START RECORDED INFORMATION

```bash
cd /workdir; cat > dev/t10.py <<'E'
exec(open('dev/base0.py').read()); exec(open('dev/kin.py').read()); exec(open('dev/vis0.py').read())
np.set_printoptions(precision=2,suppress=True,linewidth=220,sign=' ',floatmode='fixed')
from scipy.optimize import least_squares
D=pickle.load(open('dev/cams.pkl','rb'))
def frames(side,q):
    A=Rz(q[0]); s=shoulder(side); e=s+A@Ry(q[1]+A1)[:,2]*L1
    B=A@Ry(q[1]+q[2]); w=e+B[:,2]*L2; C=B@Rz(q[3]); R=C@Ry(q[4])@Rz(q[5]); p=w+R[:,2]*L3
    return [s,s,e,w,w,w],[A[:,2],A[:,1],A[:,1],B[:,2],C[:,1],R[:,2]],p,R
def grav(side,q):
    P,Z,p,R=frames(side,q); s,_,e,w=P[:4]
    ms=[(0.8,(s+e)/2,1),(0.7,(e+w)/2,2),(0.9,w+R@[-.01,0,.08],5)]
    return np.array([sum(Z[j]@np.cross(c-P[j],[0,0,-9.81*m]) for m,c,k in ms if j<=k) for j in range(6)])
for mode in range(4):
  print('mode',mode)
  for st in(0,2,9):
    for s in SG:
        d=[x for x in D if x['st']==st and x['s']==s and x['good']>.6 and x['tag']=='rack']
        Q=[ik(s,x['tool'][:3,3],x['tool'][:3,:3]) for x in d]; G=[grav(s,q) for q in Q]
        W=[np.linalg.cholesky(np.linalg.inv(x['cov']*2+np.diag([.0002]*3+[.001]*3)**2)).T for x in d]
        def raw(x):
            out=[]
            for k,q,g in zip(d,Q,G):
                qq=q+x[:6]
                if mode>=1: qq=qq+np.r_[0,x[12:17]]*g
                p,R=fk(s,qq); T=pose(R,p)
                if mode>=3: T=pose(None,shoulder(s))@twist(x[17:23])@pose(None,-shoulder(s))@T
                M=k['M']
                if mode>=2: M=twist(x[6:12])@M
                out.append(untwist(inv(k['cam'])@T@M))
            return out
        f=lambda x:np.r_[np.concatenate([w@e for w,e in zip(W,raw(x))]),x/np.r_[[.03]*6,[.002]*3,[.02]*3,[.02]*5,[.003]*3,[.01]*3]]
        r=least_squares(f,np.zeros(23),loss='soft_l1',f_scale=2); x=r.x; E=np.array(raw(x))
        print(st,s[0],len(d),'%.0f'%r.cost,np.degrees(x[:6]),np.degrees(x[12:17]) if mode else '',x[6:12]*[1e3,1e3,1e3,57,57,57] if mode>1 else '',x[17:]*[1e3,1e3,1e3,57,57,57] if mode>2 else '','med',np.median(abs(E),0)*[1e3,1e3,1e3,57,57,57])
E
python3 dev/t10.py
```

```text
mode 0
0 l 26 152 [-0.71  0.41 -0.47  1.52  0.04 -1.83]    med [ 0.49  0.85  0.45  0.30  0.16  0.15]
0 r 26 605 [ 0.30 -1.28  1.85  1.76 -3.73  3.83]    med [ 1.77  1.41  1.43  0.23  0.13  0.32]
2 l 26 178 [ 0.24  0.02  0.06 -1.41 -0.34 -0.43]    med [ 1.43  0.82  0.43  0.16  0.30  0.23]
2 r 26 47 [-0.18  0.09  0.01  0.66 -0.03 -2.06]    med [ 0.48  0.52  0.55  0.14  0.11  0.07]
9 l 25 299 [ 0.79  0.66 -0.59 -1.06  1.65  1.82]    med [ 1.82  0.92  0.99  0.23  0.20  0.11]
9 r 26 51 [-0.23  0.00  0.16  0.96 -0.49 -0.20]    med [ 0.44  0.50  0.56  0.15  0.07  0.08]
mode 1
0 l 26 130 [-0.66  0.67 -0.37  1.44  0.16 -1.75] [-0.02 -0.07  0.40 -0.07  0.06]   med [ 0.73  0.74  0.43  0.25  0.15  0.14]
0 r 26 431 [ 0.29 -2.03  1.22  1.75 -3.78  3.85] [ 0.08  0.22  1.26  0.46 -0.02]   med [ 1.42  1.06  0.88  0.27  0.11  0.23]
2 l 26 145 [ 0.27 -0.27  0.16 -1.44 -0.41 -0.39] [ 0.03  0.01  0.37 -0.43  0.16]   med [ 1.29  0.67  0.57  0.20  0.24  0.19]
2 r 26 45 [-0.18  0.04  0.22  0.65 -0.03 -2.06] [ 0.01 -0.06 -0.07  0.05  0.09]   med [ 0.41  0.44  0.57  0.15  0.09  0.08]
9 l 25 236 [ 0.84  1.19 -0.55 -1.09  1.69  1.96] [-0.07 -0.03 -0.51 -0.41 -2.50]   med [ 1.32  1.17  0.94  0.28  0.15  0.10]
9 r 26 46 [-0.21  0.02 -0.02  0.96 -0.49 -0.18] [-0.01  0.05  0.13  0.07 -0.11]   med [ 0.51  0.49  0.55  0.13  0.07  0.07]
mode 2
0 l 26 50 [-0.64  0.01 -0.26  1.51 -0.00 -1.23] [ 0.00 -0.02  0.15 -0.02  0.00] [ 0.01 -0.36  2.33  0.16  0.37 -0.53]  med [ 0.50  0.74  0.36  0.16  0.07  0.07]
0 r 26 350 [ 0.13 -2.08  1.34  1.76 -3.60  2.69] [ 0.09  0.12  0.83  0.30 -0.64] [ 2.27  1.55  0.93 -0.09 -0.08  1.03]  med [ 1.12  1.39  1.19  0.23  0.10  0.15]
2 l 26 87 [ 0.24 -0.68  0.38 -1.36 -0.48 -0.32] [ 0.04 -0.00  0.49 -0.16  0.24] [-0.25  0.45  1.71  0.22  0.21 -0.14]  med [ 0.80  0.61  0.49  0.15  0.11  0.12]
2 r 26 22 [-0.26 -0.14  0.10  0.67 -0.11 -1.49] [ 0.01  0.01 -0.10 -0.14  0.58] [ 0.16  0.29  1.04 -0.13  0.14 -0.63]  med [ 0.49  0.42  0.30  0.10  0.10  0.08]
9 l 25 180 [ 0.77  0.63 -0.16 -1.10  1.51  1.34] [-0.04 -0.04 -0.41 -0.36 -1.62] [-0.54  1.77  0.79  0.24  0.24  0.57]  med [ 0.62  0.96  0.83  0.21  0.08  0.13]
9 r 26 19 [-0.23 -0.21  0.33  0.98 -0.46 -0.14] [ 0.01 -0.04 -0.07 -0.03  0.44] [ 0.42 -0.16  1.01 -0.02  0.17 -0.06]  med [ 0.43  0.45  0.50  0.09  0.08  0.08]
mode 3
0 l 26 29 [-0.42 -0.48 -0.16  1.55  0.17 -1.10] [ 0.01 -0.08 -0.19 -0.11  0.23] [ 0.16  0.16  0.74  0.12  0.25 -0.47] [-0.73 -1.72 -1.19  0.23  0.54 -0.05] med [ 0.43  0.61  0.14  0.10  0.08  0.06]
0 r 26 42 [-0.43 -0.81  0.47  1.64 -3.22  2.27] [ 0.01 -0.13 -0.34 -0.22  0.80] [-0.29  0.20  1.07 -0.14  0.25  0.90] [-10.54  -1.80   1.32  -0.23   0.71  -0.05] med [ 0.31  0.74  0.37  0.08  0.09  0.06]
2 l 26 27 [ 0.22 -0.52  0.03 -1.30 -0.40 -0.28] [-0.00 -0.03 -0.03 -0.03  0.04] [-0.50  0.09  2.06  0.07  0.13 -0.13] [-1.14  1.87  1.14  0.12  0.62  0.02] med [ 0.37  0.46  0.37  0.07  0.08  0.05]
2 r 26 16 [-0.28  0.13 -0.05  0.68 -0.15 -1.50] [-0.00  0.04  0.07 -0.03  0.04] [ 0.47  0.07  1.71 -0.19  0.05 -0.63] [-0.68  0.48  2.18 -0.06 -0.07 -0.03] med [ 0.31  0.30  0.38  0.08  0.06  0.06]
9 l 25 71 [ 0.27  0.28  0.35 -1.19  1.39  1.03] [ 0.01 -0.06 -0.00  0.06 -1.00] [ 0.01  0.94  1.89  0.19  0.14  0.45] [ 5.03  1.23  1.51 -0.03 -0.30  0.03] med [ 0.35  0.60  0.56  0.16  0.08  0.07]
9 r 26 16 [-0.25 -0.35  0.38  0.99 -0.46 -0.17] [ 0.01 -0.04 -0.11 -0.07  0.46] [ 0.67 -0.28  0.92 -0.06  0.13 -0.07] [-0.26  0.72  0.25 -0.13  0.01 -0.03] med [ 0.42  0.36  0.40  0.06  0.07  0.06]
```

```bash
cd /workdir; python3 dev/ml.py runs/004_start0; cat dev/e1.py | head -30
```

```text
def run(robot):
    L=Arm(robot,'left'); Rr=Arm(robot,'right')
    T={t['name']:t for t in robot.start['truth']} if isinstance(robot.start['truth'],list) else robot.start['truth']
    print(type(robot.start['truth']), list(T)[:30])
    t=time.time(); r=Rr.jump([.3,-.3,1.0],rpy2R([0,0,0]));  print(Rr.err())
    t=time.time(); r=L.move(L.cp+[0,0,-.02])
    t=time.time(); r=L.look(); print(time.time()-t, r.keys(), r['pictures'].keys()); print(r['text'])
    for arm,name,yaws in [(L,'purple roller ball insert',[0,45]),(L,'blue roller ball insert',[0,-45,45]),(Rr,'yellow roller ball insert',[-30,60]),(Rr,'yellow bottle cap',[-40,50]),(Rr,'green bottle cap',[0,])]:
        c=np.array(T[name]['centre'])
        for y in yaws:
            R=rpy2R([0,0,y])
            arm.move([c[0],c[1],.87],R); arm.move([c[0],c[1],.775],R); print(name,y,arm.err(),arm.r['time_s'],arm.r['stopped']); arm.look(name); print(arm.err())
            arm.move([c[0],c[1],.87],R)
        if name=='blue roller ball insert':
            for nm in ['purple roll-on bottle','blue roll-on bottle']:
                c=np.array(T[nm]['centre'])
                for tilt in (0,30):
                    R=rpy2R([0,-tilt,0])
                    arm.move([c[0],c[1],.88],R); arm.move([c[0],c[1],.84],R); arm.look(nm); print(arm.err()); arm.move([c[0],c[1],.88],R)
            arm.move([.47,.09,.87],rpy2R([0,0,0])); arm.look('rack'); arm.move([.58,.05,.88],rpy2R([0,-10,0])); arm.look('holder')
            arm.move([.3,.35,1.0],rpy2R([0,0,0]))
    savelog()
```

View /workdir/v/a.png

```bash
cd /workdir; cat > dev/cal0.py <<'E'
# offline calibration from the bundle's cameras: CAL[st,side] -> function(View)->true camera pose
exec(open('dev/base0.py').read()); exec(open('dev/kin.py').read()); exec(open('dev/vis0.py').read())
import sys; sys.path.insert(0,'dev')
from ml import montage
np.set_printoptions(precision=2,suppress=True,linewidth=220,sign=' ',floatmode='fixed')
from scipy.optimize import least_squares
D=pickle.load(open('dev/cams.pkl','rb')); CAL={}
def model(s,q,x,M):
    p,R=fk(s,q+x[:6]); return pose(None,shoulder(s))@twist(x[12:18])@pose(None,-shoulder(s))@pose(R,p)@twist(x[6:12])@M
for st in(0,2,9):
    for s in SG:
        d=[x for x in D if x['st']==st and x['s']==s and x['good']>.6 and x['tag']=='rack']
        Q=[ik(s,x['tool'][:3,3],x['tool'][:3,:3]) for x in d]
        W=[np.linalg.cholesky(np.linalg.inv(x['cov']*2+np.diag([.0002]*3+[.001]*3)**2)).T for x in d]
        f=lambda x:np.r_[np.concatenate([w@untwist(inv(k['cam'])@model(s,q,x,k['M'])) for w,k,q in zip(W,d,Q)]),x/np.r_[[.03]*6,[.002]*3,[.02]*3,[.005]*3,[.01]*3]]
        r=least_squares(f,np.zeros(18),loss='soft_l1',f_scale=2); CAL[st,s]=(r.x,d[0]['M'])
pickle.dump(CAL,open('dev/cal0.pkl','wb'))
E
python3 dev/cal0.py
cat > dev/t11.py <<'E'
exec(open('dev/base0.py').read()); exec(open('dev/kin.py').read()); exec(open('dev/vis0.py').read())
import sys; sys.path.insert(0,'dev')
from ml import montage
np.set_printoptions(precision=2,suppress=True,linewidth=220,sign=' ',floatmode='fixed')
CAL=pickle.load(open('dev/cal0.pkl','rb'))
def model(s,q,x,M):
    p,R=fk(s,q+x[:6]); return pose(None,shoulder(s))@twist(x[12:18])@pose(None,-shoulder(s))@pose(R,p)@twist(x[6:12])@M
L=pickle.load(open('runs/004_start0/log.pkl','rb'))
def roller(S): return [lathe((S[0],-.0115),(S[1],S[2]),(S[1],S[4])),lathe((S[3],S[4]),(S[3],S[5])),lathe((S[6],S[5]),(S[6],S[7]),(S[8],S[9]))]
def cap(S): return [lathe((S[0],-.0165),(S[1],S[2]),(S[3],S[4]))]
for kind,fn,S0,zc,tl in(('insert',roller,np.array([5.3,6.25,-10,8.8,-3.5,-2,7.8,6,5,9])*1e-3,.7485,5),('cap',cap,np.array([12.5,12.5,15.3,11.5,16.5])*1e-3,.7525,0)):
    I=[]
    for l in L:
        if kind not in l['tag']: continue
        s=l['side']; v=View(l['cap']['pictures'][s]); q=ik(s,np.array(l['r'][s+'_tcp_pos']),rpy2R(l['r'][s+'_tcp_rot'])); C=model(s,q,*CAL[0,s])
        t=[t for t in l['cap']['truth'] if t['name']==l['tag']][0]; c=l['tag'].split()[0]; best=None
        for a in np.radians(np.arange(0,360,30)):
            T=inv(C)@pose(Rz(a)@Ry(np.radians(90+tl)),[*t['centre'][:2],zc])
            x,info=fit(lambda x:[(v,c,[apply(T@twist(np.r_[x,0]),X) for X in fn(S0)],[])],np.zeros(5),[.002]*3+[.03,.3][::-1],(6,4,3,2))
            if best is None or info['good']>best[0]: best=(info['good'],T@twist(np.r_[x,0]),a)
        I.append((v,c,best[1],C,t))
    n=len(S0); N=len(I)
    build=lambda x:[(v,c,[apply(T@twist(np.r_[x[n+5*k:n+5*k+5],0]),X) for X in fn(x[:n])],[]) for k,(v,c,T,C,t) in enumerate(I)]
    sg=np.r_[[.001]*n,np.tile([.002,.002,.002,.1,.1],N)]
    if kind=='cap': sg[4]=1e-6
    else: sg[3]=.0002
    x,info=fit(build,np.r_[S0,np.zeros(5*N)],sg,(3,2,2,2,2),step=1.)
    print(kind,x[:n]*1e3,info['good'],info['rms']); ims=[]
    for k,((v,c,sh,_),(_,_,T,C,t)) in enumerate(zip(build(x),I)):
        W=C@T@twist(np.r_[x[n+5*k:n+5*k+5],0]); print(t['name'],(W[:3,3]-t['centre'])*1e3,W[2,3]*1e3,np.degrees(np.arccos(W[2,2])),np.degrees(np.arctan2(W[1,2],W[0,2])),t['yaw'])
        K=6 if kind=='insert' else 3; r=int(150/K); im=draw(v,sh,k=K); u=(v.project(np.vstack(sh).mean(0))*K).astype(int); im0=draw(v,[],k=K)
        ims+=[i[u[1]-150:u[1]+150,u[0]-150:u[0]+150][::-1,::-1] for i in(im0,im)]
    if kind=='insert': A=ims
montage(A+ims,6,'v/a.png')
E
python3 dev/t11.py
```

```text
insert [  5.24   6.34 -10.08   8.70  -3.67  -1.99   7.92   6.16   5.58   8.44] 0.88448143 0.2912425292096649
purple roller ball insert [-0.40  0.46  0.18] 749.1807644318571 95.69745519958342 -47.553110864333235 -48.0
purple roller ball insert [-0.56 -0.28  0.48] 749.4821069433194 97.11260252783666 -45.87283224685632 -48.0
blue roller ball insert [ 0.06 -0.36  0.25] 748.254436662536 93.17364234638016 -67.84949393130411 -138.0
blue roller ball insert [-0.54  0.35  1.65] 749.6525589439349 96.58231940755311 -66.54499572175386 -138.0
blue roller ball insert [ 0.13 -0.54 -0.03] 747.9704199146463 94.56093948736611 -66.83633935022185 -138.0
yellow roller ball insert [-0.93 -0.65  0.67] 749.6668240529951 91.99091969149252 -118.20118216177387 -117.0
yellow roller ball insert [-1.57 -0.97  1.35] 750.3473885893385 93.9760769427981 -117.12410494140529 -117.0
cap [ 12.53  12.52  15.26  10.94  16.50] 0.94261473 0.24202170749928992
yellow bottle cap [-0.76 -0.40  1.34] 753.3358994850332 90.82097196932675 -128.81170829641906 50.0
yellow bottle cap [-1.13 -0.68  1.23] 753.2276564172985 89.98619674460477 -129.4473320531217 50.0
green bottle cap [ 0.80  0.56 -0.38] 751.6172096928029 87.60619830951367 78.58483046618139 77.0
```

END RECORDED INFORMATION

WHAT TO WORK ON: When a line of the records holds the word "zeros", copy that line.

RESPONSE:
        r=least_squares(f,np.zeros(23),loss='soft_l1',f_scale=2); x=r.x; E=np.array(raw(x))
        r=least_squares(f,np.zeros(18),loss='soft_l1',f_scale=2); CAL[st,s]=(r.x,d[0]['M'])
            x,info=fit(lambda x:[(v,c,[apply(T@twist(np.r_[x,0]),X) for X in fn(S0)],[])],np.zeros(5),[.002]*3+[.03,.3][::-1],(6,4,3,2))
    x,info=fit(build,np.r_[S0,np.zeros(5*N)],sg,(3,2,2,2,2),step=1.)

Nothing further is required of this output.